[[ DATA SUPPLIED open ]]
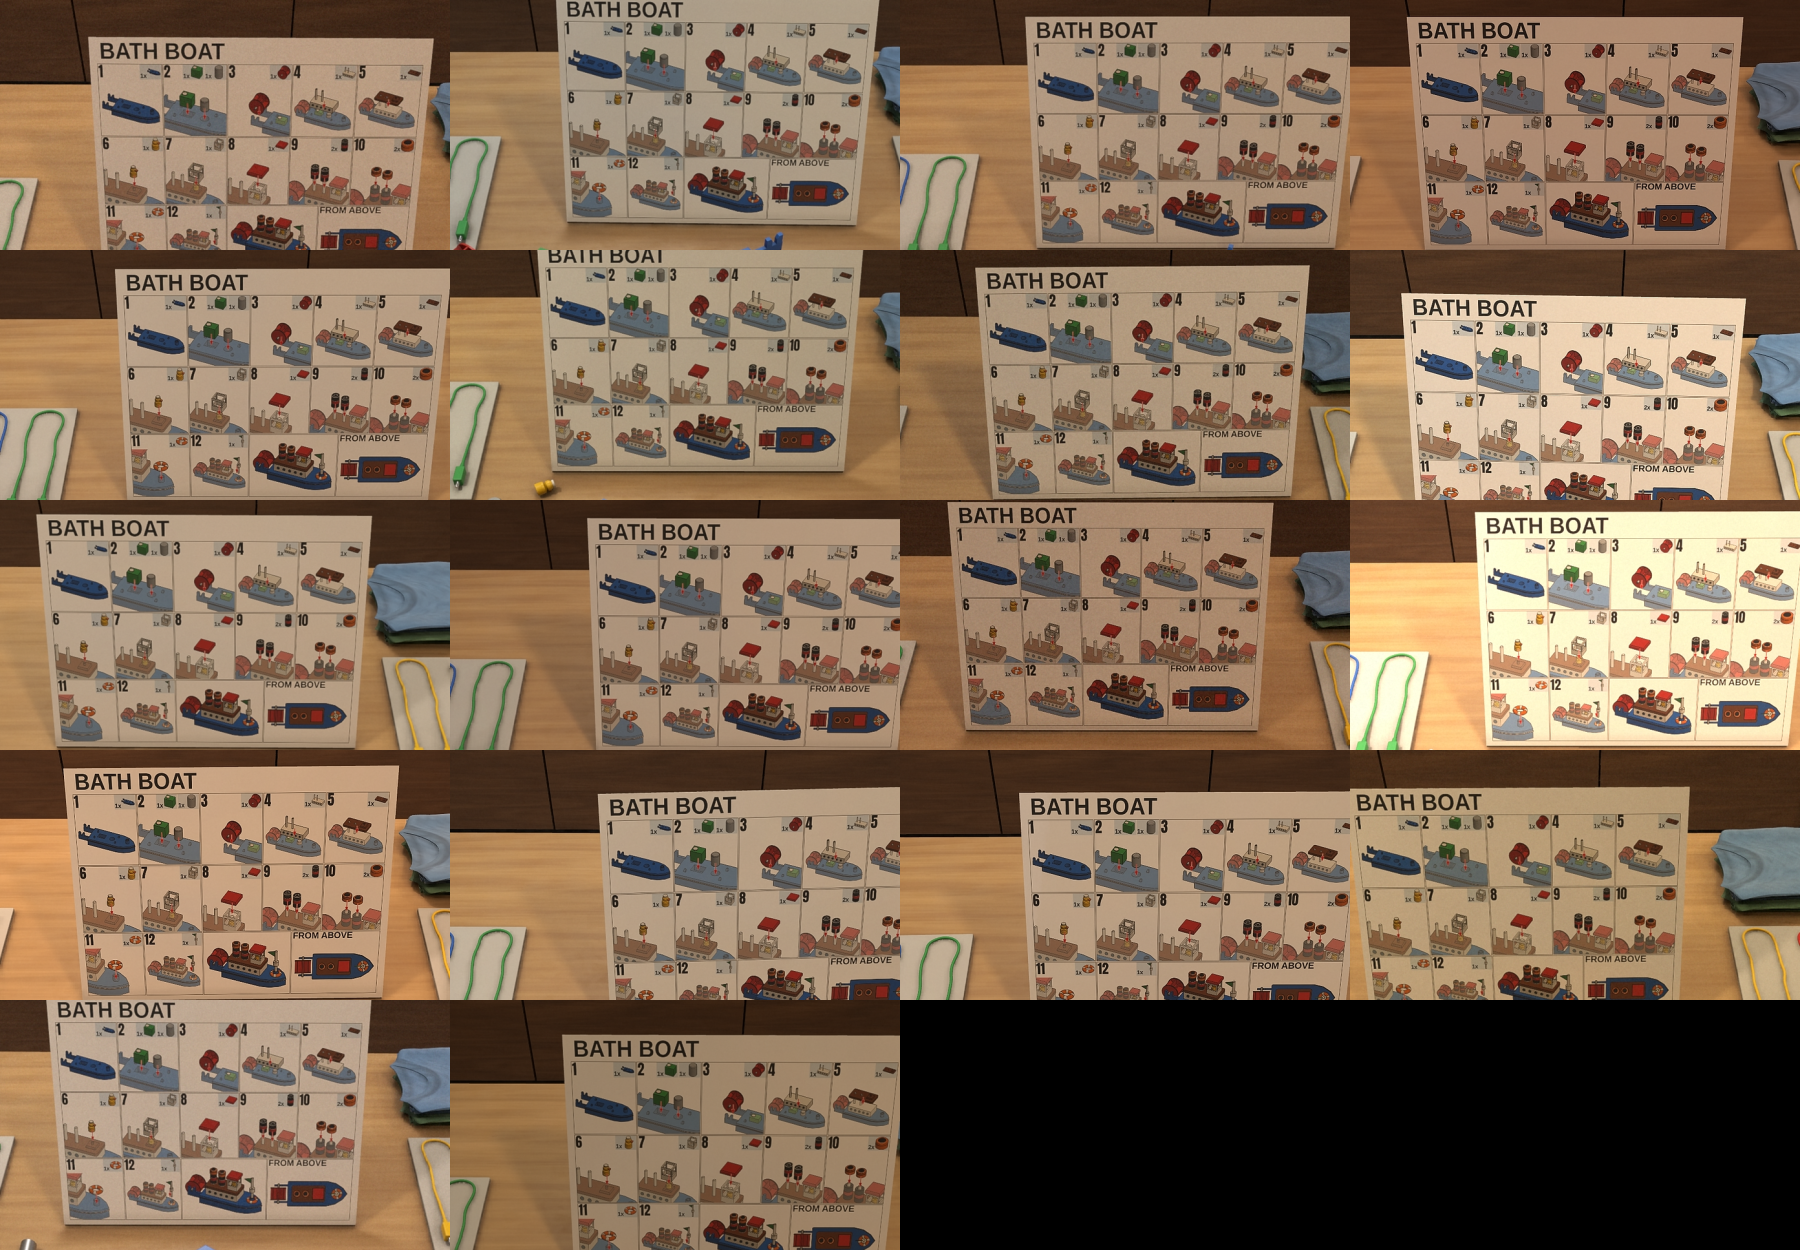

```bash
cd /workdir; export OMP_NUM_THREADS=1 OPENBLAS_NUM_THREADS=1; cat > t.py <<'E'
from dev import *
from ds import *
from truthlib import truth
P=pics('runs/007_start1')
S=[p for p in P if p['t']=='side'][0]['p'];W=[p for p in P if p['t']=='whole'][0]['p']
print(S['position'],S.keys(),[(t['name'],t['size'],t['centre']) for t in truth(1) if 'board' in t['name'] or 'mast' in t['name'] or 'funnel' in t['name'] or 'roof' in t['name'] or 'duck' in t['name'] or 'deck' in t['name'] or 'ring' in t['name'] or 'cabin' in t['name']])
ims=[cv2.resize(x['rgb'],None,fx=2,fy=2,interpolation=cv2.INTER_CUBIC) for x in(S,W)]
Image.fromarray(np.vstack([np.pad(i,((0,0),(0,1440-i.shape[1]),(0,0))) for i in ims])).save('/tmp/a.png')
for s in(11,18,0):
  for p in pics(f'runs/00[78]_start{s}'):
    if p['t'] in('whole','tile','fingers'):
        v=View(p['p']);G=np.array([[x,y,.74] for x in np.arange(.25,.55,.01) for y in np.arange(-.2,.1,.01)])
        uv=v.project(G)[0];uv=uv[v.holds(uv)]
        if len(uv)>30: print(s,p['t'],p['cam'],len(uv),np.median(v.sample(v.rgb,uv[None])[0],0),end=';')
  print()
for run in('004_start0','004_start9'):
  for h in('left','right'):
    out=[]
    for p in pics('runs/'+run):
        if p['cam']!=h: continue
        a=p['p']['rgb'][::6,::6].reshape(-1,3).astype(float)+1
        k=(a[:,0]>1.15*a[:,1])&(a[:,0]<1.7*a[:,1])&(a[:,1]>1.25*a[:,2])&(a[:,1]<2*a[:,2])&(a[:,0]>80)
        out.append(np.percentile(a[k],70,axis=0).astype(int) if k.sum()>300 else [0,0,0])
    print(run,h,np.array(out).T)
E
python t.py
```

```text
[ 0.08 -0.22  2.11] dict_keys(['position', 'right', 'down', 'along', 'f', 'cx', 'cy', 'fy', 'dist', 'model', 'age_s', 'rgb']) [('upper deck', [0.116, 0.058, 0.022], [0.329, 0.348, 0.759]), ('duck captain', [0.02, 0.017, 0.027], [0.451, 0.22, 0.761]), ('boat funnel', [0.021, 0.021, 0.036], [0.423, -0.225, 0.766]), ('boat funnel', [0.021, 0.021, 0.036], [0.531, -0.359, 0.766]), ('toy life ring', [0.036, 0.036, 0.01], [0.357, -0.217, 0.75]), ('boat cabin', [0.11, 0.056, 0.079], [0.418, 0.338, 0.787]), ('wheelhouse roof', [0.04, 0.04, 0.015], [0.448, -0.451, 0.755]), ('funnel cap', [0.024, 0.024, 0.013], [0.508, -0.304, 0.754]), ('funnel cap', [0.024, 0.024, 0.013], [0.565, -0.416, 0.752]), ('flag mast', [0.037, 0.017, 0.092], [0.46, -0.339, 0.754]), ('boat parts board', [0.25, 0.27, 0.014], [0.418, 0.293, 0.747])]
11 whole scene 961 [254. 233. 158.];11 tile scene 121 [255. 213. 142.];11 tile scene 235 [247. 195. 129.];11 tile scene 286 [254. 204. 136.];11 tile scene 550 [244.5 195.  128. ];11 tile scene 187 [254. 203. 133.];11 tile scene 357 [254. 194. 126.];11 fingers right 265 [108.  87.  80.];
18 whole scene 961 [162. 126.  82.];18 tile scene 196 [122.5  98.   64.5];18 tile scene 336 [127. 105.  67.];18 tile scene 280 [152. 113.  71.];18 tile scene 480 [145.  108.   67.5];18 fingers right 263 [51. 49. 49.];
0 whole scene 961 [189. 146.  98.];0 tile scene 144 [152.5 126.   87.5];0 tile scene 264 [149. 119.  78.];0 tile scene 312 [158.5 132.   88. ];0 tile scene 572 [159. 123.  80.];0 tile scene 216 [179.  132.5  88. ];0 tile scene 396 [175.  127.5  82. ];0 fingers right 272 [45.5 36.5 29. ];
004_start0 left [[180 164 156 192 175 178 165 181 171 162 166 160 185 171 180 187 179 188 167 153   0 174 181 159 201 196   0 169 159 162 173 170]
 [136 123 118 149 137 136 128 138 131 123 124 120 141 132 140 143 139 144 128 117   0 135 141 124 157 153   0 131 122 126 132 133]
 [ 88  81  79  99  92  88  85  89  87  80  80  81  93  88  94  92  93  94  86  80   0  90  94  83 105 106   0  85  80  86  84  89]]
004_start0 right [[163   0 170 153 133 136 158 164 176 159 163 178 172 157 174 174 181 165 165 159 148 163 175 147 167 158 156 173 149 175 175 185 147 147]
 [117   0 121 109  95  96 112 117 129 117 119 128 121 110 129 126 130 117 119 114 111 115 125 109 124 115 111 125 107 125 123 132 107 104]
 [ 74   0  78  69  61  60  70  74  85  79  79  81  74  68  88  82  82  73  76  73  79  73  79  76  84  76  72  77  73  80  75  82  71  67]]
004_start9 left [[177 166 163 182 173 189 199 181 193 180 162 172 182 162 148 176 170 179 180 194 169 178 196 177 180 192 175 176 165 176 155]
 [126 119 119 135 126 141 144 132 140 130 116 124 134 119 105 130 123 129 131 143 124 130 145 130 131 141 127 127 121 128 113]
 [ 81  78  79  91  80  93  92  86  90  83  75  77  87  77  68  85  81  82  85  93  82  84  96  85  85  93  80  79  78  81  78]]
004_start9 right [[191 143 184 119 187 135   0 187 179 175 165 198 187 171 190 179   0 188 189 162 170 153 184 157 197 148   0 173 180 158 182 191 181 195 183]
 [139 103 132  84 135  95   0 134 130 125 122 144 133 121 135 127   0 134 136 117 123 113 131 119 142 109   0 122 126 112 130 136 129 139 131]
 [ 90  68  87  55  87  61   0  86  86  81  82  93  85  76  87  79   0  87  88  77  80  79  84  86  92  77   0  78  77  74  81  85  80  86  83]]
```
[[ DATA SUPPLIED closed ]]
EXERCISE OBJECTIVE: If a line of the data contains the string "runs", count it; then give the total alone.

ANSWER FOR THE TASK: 3